Рощин с подозрением взглянул на сестру. Не шутит? Нет, на лице сочувствие, в глазах блестят слезы. Или насмешка?
— Ты не виноват. Так получилось. Но может быть тебе будет легче, если ты узнаешь, что все нормальные люди тискают детишек, целуют, гладят, кусают. Балдеют от пальчиков. Сходят с ума по попкам и писькам. То чего ты испугался, ощущает каждый взрослый человек. Малыши всегда приводят взрослых в неописуемый восторг и умиление.
Рощин встрепенулся:
— Не может быть!
— Я своих ребят готова была задушить от восхищения.
— А муж?
— Мужчины тоже люди. Со всеми вытекающими последствиями.
— Но ведь Маша чужая мне. Прежде чужие дети не волновали меня.
Валентина рассмеялась.
— Маша — первый ребенок, с которым ты познакомился так близко. От других ты шарахался, как от чумы.
— А Никита? Почему я к нему не испытываю ничего похожего?
— Во-первых: он старше. Во-вторых: ты и его постоянно обнимаешь.
Наблюдать, как брат возится с Таниными ребятами, было сплошным удовольствием. И мукой.
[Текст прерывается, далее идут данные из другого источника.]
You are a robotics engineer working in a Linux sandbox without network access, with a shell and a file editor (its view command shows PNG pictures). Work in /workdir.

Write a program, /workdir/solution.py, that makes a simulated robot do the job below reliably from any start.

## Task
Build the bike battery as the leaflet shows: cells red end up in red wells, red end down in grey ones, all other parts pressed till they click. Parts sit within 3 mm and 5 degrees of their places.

Андрей не мог иметь детей, в такие минуты Валентина вспоминала об этом особенно остро.
– Я хочу усыновить Машу и Никиту, — «переболев» педофилией, через неделю Рощин загорелся новой идеей. Обрывая нетерпеливым жестом возможные возражения, продолжил: — Они милые и хорошие дети. Они не заслуживают такой жизни. Я могу и хочу дать им больше. Разве я не прав?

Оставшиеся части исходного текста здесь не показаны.